Но пираты так просто не сдаются. За городом. В гроте Томного Висельника. Есть еще одна нычка. Если повезет, даже будет пара своих. Еще чуть-чуть. Еще немного и он спасется. Спасется и отомстит надменному сукину сыну! Почему он гонит его? Почему играет? Почему до сих пор не убил?! Издевается? Ничего мы еще посмотрим кто кого. Не сдавался раньше. В абордаже против копейного строя. При штурмах фортов на амбразуру. Не сдастся и сейчас. Надо бежать.
Надо бежать. Песок, как жадная шлюха, тянет вниз, цепляется, держит. Но сапоги нельзя сбросить. Они понадобятся на острых скалах. Бежать. Дышать. Жить.

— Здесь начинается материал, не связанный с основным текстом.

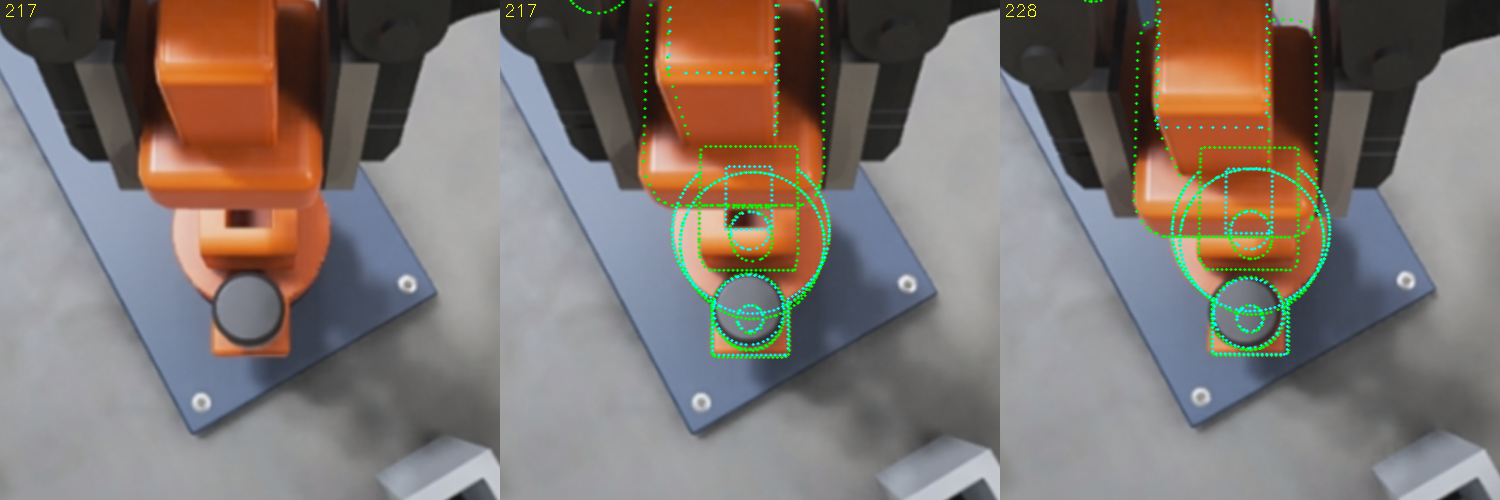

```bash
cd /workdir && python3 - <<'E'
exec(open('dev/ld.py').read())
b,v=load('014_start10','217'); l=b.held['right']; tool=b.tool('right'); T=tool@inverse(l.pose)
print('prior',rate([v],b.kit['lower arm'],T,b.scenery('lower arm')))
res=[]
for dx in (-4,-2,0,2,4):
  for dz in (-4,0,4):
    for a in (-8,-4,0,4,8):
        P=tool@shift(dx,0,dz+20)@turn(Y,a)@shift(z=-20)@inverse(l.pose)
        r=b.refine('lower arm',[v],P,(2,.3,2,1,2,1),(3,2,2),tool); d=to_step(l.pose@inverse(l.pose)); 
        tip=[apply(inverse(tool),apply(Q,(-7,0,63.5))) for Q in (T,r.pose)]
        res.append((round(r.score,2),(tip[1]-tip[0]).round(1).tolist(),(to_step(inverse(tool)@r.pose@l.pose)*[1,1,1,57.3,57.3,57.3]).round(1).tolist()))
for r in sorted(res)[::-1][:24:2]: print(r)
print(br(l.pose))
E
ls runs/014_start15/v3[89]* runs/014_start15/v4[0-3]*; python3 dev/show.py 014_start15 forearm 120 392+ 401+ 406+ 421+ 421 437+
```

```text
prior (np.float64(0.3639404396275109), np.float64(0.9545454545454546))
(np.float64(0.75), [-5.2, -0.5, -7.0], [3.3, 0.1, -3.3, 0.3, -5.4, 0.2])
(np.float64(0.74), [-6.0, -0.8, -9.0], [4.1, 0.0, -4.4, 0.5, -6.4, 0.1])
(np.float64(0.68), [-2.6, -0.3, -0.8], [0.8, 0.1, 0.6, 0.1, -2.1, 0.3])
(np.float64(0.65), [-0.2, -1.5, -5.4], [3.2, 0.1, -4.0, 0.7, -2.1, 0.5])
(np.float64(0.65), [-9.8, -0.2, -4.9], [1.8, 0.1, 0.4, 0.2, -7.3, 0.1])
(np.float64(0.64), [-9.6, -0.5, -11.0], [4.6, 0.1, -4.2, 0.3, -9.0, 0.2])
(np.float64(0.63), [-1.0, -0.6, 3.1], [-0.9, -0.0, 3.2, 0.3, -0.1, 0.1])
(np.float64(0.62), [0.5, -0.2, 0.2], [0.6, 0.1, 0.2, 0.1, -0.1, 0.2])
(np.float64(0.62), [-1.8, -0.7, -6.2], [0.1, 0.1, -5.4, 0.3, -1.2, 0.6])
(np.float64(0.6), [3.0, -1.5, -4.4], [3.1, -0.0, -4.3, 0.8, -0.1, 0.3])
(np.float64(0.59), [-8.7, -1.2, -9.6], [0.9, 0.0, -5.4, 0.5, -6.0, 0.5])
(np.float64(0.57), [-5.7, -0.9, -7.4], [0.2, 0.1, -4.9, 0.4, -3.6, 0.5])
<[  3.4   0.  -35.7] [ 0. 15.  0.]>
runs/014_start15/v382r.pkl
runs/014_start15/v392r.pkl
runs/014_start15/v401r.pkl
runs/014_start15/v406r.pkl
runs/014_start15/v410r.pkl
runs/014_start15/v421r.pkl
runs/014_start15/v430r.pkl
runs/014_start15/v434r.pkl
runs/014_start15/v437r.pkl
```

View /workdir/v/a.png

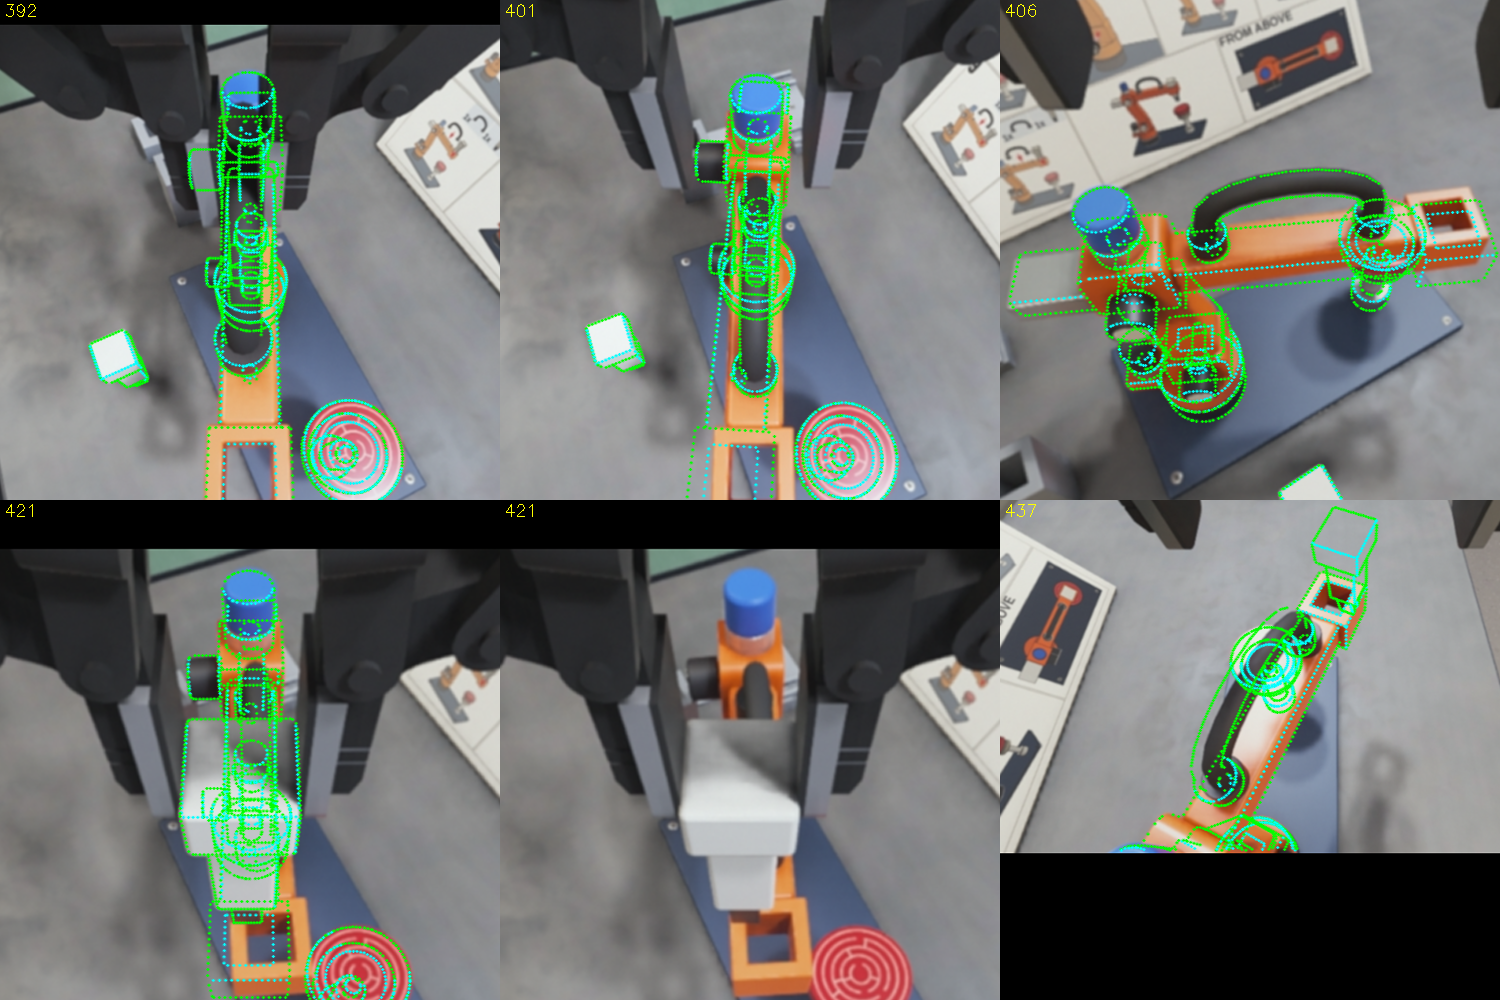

За спиной, все больше отставая, неумолимый и всезнающий, шел преследователь. Он дышал легко и свободно. Будто даже наслаждаясь соленым воздухом вечно живого моря. На широком, мужественном лице застыло выражение глубокой задумчивости. Задумчивости и скуки. Все шло так, как должно было идти. Жертва неумолимо вела себя в ловушку. Ни доблести, ни отваги для этого дела не требовалось. Лишь холодный расчет и терпение. Похоже и того и другого преследователю хватало вполне.
И все же необходимость свершить предначертанное несколько смущала. Этот пират был убийцей, негодяем, вором. Наверняка предателем и алчным ублюдком. И все же он любил какую-нибудь шлюху в порту. Сегодня с утра подарил целый золотой нищему мальчишке. Он был верным товарищем для своей ватаги. И заслуживал смерти не больше, чем любой другой на пиратской базе Клешня. Просто подходил больше остальных. Про него зададут меньше вопросов, его станут искать не так упорно. Он успел насолить меньшему количеству живых врагов и совершить «подвигов» недостаточно, чтобы прославиться. Он подходил. И, к сожалению, это значило, что Эдгару пора покинуть земную юдоль.
Эти обстоятельства не волновали преследователя. Все было рассчитано, пройдено и учтено еще до начала погони. Память угодливо подбрасывала разведанные факты — маршруты жертвы, друзья, схроны и притоны, где он бывает, и финальная цель — убежище за городом. Безлюдье, которое позволит надежно скрыть все следы. Цель никуда не денется — пляж видно как на ладони, — не свернет, не ускользнет. Совсем другие вещи омрачали чело преследователя, наводили совершенно нерабочую задумчивость, грозили провалом, если он не соберется.
Мрачные мысли, тяжелые. Мысли о боли, о предательстве, о смерти. О долге. Он сам ощущал себя загнанным зверем, псом, который по ошибке укусил хозяина. Как пес, он уже чувствовал бесстрастный взор мушкетного дула, наведенного умелой рукой — наказать наглеца. Но выстрел медлил. С провинившимися не тянут. И это самое странное.
Он не знал — есть ли в чем-то его вина. Он честно выполнял задания, шел по следу. Убирал цели. Не совершал ошибок. Не совершал сам. Но слово «предательство» довлело над ним. Он предал? Его предали? Слово черной сажей, солоноватым вкусом поражения навязло в зубах. Что если все уже напрасно? Все решено и нет путей к спасенью. Тогда смерть пирата станет напрасной. Напрасным станет все, что он совершил ранее. Верная, непорочная служба. Успешные операции. Все смерти, к которым он привел. И даже та смерть, которую пережил сам.